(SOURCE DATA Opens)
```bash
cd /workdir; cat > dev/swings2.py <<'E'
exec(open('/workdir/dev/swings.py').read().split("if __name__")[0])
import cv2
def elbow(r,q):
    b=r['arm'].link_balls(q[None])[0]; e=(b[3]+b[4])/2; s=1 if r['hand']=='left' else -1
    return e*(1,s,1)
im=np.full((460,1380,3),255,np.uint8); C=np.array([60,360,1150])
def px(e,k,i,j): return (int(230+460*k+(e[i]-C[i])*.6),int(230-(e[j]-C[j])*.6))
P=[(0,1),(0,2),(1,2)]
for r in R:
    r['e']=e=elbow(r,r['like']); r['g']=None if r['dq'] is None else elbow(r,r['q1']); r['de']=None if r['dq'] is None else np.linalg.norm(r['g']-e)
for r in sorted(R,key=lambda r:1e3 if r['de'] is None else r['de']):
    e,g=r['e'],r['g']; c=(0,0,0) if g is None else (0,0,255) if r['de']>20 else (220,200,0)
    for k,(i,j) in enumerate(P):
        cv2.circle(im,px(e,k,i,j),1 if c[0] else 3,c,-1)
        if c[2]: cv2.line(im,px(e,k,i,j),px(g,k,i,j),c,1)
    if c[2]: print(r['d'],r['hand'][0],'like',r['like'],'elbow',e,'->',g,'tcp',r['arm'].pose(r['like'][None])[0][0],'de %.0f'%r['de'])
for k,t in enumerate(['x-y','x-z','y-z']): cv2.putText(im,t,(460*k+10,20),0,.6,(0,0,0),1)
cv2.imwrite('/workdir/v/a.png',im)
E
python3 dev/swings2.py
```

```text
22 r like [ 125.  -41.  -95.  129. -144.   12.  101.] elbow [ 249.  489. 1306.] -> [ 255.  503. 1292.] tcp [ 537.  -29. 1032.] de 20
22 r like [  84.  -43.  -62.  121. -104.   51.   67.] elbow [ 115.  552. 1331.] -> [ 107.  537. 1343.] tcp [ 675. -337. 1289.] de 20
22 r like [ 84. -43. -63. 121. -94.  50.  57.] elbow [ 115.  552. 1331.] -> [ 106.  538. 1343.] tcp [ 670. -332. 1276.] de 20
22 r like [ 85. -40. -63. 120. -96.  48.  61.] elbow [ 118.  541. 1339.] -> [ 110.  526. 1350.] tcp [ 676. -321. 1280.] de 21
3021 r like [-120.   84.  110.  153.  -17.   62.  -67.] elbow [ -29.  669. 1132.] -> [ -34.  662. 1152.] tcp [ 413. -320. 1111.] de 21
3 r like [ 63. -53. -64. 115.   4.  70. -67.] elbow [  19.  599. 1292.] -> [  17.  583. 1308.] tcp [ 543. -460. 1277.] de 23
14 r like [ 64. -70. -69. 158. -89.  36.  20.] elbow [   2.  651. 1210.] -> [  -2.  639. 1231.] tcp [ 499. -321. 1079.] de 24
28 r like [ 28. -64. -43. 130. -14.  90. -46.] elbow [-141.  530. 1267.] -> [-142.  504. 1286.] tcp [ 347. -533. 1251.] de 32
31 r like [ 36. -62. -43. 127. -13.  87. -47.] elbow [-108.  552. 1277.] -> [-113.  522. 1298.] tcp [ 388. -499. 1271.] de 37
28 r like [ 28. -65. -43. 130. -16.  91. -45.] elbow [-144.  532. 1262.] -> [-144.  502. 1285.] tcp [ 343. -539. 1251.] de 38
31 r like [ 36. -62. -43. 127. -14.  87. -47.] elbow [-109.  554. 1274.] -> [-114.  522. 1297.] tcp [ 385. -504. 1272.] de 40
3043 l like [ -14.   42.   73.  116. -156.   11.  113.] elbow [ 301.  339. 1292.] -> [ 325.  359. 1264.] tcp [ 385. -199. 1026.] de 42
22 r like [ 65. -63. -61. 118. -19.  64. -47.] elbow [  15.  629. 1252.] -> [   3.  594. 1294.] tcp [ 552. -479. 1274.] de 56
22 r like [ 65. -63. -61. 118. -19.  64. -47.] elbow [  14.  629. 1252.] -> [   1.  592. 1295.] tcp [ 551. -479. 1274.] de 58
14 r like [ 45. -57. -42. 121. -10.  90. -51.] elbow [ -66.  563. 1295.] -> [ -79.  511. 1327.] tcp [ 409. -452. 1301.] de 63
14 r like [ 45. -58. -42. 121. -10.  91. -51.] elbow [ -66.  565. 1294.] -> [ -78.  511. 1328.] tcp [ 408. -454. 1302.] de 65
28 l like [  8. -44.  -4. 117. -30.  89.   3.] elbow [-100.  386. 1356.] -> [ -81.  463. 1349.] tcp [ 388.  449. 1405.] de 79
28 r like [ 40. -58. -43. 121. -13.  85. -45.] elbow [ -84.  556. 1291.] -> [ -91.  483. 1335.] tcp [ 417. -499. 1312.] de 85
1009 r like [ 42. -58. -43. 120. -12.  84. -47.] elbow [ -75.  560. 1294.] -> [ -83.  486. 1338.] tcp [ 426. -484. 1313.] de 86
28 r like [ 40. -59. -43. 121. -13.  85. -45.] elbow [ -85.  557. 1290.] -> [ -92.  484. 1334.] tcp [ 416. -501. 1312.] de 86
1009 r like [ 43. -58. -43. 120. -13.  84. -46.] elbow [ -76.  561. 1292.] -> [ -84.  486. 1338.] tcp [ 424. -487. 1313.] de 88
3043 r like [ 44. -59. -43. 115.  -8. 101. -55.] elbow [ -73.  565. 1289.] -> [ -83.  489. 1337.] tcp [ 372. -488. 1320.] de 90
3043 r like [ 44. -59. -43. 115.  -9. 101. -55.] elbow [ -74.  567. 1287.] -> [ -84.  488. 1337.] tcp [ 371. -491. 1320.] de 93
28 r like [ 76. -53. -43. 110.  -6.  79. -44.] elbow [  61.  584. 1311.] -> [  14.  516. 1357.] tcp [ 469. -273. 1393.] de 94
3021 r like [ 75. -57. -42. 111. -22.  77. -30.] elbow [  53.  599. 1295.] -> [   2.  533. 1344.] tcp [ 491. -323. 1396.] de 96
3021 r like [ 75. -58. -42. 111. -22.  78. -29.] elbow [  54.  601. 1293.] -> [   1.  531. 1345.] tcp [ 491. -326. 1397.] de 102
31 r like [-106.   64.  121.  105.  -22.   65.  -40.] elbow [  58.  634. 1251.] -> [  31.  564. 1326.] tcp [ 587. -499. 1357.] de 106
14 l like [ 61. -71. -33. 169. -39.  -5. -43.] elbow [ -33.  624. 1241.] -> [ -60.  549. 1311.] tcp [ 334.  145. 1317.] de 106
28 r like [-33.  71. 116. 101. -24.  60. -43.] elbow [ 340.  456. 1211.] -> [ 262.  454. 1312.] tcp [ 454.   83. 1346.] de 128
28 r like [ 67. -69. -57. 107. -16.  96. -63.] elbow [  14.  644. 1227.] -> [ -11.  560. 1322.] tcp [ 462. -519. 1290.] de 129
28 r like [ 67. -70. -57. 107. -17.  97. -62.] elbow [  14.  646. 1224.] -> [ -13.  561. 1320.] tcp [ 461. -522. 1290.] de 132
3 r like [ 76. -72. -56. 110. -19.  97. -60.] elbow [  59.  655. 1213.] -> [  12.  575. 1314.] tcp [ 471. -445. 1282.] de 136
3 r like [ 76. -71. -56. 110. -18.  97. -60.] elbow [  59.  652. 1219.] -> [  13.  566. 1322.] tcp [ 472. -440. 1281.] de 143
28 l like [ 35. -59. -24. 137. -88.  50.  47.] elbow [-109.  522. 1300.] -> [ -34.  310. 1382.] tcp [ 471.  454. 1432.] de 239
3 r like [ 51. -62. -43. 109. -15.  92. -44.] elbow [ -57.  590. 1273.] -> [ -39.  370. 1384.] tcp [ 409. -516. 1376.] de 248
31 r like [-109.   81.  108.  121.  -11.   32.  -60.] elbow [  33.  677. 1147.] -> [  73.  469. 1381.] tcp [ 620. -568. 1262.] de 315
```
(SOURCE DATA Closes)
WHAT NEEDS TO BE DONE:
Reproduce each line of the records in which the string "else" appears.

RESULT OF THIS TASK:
    b=r['arm'].link_balls(q[None])[0]; e=(b[3]+b[4])/2; s=1 if r['hand']=='left' else -1
    r['e']=e=elbow(r,r['like']); r['g']=None if r['dq'] is None else elbow(r,r['q1']); r['de']=None if r['dq'] is None else np.linalg.norm(r['g']-e)
for r in sorted(R,key=lambda r:1e3 if r['de'] is None else r['de']):
    e,g=r['e'],r['g']; c=(0,0,0) if g is None else (0,0,255) if r['de']>20 else (220,200,0)
        cv2.circle(im,px(e,k,i,j),1 if c[0] else 3,c,-1)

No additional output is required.